You might not guess as much by considering this photo (above) of G.K., but he was a mirthful (albeit single-minded) defender of mirth. In fact, he claimed mirth was one of the benefits of being Christian, a faith he relentlessly defended, partly through a running argument--in print and on the radio--with G.B. Shaw, famed atheist. At the same time, Chesterton was most interested in egalitarian economics and some forms of socialism, but of course not the forms that dismissed religion. He was in favor of distributing wealth, in other words, and probably would have (and did?) mock the idea of "redistributing" wealth.

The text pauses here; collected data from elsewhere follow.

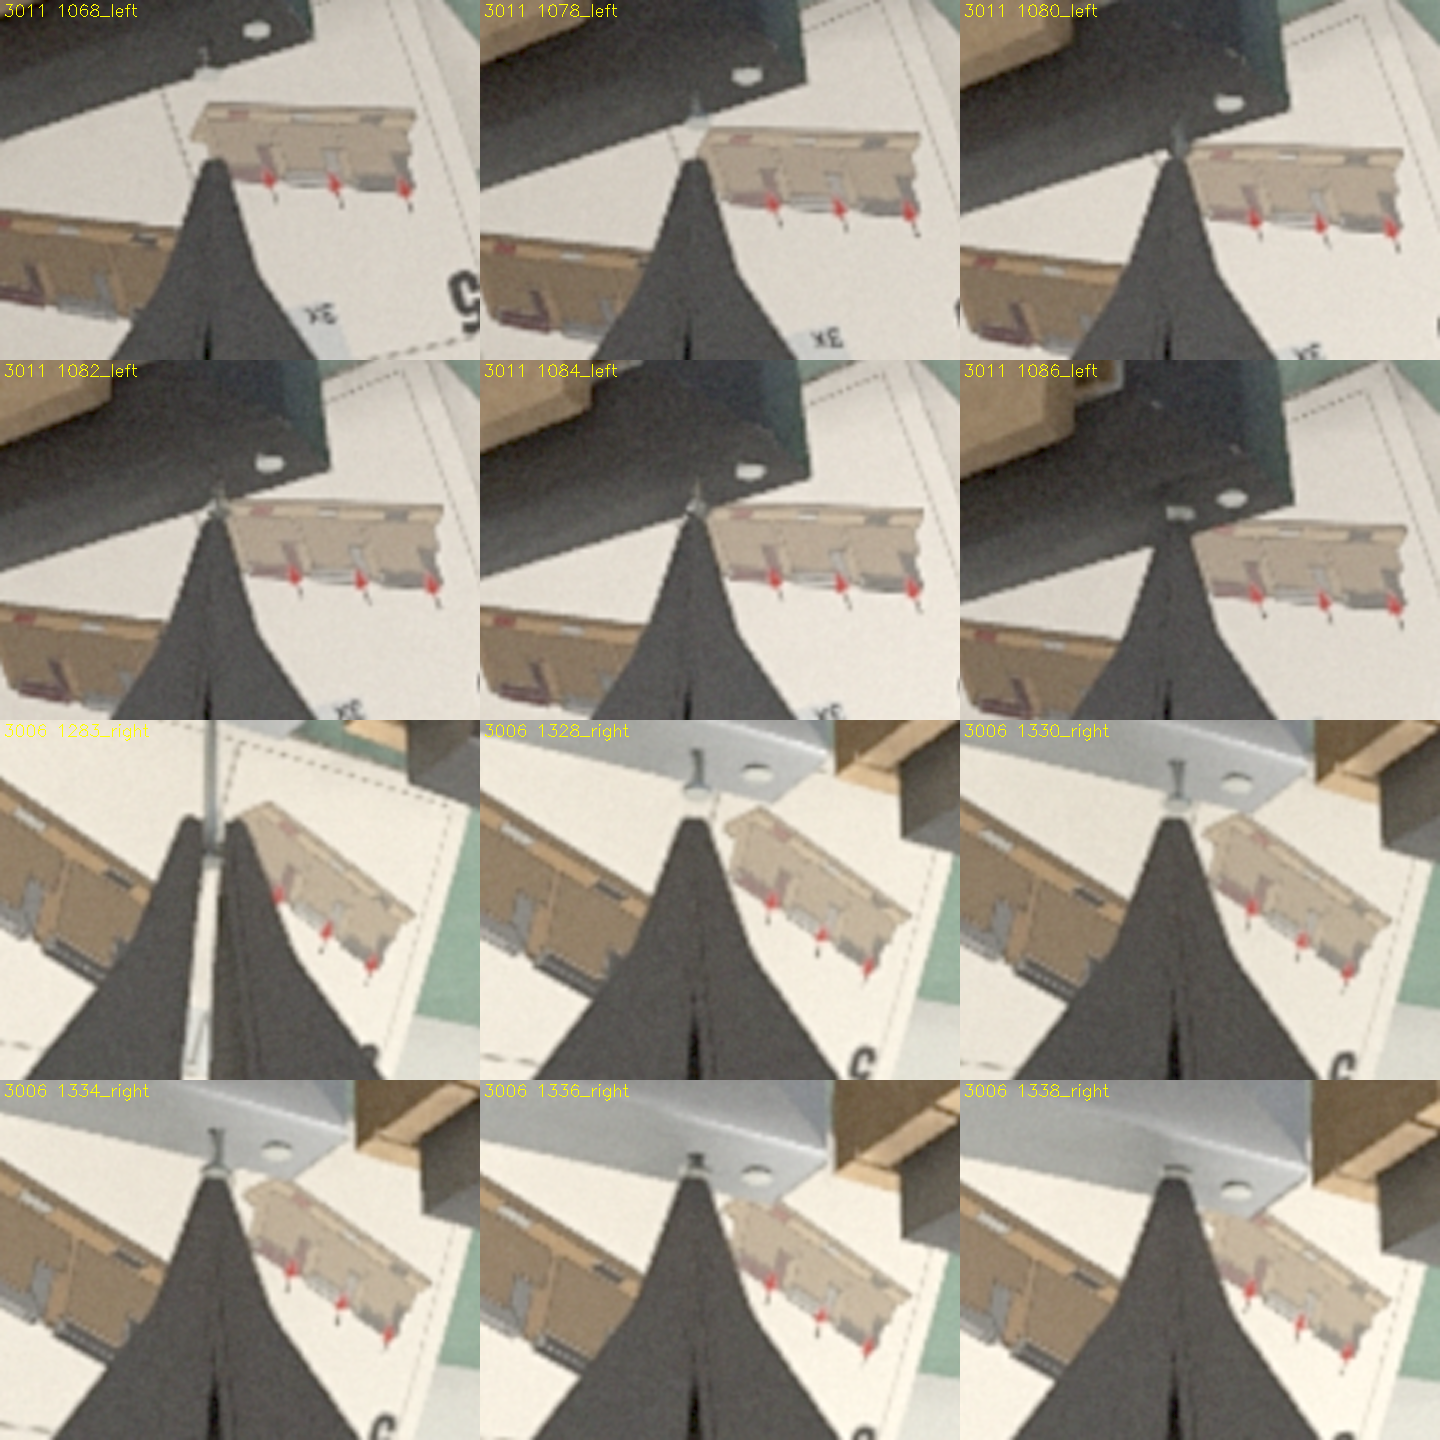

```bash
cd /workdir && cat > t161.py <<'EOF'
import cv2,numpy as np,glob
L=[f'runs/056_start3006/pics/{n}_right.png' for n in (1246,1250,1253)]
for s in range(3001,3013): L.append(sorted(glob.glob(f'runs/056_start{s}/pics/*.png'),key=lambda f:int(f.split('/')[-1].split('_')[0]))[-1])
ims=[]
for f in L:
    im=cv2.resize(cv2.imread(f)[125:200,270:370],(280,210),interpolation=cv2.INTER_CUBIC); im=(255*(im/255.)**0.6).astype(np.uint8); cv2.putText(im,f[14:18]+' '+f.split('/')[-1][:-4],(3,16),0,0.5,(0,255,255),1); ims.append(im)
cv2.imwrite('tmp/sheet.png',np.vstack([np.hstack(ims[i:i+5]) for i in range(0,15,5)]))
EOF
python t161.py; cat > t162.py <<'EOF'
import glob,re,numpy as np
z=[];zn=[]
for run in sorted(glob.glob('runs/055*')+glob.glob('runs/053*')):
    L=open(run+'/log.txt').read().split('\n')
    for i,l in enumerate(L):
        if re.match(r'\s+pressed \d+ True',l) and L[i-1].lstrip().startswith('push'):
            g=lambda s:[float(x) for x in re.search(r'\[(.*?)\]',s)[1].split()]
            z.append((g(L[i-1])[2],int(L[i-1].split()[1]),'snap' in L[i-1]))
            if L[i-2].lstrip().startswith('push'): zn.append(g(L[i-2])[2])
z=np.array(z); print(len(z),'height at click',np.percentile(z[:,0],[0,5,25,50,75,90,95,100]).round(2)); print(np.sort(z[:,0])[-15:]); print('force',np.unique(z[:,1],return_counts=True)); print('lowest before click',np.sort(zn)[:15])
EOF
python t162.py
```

He may have argued for distributing wealth first and then worrying about "redistribution" later, as the quotation above may suggest.

Based on my imperfect understanding of Chesterton's work, I assume he would attribute the existence of mirth to God's having given it to humans. I'm willing to entertain that possibility, but I think it's also entertaining to ponder whether mirth is something that evolved, along with opposable thumbs, for example. Cats and dogs certainly play, but do they experience mirth? Do primates? (I know: "define mirth.") How much does the human brain have to develop before it generates a sense of mirth, triggers a laugh? No doubt Chesterton would mercilessly and mirthfully skewer my desire to understand mirth through the lens of evolution. In any event, I couldn't help thinking of Chesterton as one reader over my shoulder when I drafted the following poem.

The Birth of Mirth

I don't know how many cells a creature
must possess until it develops a sense
of play as distinguished from or in concert
with function. (My knowledge of science
is a source of mirth to scientists I know.)
Regarding mammals, more particularly
humans, I've deduced with my Left Brain
that at some dim prehistoric parliamentary
meeting of variables, babies started laughing
soon after birth if not before. At that
unfalsifiable point, the mythical door
of mirth opened. What a nice selection.
How funny. Perhaps, like me,

you've laughed at babies who laughed
unprompted, and you felt the quirky purity
of mirth. Maybe sometimes you just want
to go out or stay in and have
a few laughs. Anyway, it's all traceable
(this is a lie) back to the birth of mirth.
How is humor? Why is funny? Mirth must
be. This much we know, or this little.